I am currently leading, together with Metropolitan Methodios of the Greek Orthodox Metropolis of Boston, a joint pilgrimage to Rome, Constantinople and Saint Petersburg. My blog gives me the opportunity to share the pilgrimage with Catholics from Boston and beyond who were unable to accompany us.
Before I left on the trip, we had a wonderful assembly of our clergy last Friday. About 450 were able to be with us. It was a time to pray and reflect together over our experiences as a diocese in the last few years. Bishop Robert Hennessey gave a very beautiful talk to open the meeting, which I think set the tone. Then there were group discussions, a presentation regarding the well-being of our priests, and I gave the closing address. We ended with a dinner and had a beautiful vespers service. Our priests worked very hard at preparing the day, and all that work paid off.
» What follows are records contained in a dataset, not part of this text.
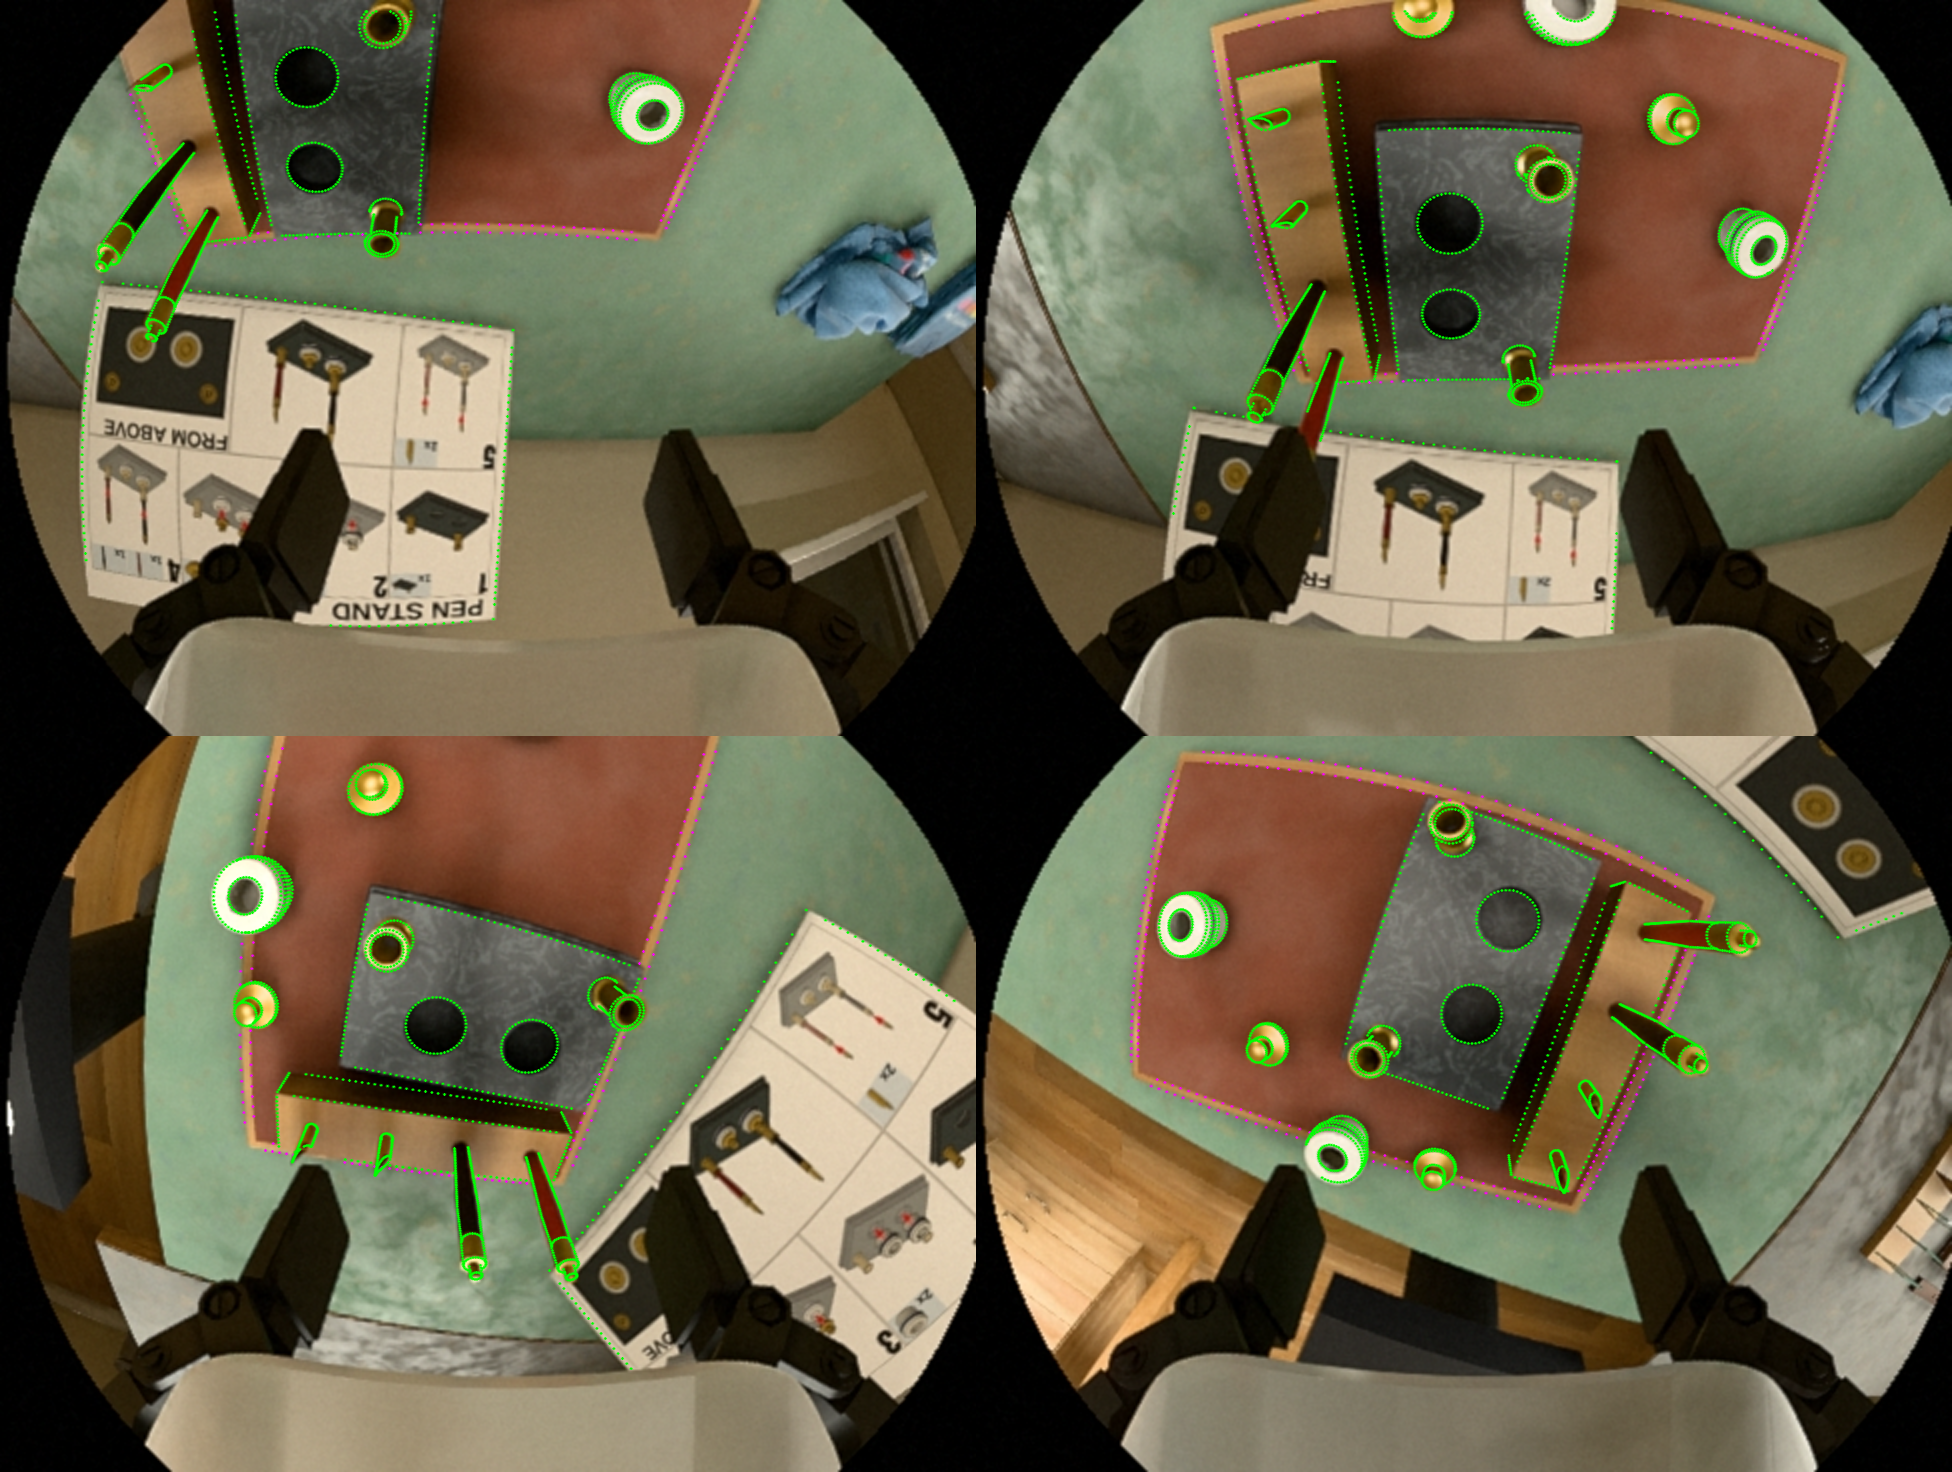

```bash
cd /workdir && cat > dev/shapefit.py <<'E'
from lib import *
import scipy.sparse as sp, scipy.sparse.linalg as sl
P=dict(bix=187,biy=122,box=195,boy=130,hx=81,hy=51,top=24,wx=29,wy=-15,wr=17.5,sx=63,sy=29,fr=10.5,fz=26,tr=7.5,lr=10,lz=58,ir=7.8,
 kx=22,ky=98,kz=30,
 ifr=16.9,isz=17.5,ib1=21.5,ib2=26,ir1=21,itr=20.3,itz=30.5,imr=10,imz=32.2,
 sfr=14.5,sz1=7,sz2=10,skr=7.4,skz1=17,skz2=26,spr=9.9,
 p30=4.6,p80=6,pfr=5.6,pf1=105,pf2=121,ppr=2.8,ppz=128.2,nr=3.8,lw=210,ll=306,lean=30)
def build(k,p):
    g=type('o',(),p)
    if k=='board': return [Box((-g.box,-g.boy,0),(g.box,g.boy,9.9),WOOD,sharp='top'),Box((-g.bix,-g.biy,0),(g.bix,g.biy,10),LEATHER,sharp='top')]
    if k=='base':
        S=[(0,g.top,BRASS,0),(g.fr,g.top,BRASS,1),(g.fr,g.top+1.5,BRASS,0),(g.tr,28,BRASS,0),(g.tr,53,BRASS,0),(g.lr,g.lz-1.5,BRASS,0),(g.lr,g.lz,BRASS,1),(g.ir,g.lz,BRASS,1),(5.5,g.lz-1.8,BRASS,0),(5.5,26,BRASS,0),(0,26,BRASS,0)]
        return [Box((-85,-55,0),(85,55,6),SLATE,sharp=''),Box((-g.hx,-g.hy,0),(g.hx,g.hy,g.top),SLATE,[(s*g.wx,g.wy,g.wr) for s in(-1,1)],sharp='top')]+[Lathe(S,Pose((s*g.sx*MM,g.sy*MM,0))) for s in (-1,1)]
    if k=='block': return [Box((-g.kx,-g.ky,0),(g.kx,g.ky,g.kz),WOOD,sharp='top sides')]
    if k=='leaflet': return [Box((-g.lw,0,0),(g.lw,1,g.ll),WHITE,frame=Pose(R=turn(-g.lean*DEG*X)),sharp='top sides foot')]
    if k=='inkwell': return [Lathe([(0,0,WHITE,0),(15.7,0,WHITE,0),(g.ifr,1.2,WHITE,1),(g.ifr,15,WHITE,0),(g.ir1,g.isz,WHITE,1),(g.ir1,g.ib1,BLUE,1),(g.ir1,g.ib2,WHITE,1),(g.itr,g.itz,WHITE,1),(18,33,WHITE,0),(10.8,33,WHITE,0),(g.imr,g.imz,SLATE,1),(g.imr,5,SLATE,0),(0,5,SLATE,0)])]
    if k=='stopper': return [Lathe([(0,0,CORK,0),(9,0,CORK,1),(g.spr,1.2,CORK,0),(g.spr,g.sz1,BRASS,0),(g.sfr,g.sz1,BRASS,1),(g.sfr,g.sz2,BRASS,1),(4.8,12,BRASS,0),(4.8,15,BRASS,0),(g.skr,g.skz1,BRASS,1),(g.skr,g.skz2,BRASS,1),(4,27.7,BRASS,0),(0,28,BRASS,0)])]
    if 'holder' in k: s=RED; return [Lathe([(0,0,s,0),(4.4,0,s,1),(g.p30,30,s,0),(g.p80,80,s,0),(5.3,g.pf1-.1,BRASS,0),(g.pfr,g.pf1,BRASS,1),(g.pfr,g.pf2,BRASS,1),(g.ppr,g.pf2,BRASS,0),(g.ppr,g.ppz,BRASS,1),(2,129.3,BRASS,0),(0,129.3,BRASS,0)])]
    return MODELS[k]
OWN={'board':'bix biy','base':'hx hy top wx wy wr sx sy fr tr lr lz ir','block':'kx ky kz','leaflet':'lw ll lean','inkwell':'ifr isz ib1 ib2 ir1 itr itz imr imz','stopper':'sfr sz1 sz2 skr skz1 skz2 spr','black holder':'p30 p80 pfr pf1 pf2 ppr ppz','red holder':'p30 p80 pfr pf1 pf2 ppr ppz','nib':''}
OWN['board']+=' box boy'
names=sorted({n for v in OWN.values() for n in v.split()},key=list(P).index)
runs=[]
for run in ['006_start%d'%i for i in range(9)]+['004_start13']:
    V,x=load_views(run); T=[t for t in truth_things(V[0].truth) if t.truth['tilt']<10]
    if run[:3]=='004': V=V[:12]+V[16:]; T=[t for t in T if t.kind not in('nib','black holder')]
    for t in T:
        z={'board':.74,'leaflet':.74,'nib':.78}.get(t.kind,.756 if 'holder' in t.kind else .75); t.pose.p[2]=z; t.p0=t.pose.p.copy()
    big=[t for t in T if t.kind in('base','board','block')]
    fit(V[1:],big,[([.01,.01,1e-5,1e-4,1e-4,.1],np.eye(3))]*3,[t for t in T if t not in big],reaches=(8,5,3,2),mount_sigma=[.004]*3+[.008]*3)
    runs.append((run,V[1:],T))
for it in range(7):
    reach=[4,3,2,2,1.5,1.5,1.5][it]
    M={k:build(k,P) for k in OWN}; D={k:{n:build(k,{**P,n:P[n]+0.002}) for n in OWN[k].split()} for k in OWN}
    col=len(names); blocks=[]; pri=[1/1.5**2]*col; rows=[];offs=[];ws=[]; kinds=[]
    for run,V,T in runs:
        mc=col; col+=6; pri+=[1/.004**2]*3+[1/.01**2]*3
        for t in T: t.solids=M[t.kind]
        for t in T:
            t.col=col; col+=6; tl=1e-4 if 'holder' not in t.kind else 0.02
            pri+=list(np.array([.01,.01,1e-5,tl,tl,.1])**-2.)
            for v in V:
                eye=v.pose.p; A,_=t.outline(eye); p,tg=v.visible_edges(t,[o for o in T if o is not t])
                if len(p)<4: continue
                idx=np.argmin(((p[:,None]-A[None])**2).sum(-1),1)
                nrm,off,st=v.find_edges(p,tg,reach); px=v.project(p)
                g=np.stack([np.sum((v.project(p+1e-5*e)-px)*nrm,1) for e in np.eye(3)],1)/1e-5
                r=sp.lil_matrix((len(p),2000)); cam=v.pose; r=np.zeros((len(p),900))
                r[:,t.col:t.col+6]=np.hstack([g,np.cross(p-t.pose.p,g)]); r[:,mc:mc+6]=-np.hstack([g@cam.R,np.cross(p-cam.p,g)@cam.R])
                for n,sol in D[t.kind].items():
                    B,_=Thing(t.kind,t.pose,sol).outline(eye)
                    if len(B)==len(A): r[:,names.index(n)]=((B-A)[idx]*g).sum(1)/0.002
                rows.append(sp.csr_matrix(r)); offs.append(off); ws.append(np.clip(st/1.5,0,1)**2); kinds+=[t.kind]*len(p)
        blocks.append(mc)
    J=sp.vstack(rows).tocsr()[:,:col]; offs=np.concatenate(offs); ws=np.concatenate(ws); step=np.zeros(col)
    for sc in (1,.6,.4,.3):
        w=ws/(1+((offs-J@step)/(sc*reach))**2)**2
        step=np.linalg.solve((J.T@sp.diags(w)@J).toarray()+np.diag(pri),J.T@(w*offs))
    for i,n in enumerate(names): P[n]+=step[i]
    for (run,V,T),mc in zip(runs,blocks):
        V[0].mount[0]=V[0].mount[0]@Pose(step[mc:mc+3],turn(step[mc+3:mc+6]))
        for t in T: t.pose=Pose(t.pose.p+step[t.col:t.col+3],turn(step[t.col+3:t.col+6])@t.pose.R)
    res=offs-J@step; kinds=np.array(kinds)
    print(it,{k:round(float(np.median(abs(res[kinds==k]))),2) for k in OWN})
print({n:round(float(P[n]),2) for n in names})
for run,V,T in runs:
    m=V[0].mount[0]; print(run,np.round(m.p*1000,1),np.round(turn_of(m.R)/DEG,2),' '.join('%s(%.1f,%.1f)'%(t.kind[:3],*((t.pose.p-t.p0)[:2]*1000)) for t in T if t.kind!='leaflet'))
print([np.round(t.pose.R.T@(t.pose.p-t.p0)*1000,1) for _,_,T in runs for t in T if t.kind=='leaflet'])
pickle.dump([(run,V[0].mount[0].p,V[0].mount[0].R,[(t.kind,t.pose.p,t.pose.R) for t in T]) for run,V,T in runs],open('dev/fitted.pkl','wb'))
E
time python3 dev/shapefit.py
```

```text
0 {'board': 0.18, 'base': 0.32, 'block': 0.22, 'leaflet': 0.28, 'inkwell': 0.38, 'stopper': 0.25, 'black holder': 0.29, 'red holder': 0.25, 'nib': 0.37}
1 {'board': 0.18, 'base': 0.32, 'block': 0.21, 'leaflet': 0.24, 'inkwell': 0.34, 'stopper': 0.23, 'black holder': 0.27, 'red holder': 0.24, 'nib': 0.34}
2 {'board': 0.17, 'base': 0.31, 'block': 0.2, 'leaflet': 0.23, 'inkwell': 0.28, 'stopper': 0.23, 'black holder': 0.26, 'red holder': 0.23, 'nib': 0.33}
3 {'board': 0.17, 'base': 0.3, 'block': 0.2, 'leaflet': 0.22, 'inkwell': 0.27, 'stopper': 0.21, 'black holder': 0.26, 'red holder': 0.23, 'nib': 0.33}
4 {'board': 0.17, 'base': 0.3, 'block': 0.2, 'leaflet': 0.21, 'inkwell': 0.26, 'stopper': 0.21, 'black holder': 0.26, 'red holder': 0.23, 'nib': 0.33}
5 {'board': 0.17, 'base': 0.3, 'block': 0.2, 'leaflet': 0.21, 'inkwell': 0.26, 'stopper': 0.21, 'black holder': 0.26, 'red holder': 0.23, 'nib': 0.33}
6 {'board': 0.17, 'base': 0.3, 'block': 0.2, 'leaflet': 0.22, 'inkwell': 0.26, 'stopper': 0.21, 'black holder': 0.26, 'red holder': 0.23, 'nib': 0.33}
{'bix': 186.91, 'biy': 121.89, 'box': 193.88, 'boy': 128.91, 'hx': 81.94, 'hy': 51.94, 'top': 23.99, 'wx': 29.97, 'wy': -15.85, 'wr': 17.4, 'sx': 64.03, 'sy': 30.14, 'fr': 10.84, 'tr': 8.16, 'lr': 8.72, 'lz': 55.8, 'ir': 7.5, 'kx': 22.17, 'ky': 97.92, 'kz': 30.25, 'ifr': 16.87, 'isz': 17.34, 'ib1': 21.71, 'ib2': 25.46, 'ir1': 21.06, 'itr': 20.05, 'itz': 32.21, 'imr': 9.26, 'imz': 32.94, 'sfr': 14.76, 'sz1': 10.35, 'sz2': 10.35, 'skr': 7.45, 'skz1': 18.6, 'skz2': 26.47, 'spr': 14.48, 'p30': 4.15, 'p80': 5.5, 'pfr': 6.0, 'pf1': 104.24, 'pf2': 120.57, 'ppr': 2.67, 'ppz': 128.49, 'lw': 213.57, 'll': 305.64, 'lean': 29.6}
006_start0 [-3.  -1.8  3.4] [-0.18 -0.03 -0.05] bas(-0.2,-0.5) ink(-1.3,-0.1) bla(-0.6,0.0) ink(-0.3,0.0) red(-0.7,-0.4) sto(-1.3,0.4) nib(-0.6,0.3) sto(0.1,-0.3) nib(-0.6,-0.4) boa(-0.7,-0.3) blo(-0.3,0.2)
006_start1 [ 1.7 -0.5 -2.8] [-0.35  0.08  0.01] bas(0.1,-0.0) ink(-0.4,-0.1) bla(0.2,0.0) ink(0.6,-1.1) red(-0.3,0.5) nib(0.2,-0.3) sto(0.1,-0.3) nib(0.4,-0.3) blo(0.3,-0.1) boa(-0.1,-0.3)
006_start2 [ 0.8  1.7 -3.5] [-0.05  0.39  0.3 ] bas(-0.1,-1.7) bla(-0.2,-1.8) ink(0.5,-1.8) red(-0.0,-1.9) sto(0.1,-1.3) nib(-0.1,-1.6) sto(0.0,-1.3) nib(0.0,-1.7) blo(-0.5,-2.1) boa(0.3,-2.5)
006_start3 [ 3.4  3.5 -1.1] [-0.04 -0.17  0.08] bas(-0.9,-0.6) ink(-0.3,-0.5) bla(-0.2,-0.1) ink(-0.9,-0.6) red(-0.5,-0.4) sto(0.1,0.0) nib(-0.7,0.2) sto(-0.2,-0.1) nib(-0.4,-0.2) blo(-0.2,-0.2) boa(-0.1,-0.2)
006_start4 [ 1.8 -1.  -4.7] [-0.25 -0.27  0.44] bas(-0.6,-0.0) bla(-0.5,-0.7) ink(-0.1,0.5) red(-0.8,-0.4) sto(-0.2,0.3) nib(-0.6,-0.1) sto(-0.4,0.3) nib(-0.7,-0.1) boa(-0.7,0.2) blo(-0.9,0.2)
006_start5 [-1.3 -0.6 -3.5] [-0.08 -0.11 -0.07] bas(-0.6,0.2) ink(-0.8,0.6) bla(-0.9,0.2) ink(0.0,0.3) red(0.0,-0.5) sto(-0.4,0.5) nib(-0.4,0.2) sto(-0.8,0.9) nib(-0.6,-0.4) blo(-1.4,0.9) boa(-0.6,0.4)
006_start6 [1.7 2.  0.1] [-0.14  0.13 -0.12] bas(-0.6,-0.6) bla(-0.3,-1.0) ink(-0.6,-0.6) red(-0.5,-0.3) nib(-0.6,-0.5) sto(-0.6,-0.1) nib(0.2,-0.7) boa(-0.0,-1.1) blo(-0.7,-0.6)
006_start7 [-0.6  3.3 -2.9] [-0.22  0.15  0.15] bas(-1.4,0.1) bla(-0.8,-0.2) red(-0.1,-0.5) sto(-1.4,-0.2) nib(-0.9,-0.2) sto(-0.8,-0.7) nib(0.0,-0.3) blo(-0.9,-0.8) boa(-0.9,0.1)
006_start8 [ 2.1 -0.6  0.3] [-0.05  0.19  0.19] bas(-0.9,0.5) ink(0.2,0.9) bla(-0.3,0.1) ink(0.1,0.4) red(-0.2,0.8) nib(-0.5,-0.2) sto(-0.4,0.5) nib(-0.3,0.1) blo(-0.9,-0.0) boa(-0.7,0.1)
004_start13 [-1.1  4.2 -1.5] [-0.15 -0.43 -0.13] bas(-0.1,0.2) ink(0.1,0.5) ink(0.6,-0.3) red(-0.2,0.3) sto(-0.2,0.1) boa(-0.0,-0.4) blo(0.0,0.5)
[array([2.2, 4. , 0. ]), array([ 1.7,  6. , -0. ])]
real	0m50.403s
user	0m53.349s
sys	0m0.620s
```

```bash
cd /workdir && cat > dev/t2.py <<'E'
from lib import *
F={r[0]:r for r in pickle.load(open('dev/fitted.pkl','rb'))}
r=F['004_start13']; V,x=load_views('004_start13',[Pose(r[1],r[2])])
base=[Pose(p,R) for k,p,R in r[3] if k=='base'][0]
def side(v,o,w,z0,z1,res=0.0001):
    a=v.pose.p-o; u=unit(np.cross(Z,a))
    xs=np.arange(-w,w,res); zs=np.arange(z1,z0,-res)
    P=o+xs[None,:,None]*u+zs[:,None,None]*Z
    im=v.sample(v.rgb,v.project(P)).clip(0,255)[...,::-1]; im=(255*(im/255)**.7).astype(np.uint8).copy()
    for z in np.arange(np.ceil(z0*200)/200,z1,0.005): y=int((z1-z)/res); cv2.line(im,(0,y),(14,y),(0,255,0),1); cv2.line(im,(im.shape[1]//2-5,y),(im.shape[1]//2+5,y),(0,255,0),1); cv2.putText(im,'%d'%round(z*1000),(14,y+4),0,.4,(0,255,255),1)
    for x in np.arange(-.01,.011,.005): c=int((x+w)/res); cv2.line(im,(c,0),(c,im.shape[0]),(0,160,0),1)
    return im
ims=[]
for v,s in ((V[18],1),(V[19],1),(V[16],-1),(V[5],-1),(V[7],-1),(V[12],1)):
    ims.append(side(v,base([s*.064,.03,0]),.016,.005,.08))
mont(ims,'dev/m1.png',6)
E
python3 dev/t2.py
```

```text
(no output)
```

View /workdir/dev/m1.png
The event was an opportunity for us to come together and try to begin to prepare for the challenges ahead as we embark on our bicentennial — a new century in the life of the church of Boston. I think in general the reaction to the day was very positive, and I think everyone found it was a way in which we were able to deepen our commitment to the Lord and to one another in His ministry.
We will have another assembly in November, which will be a spiritual meeting in preparation for the evangelization program that is going to be a part of the celebration of the 200th anniversary of the archdiocese.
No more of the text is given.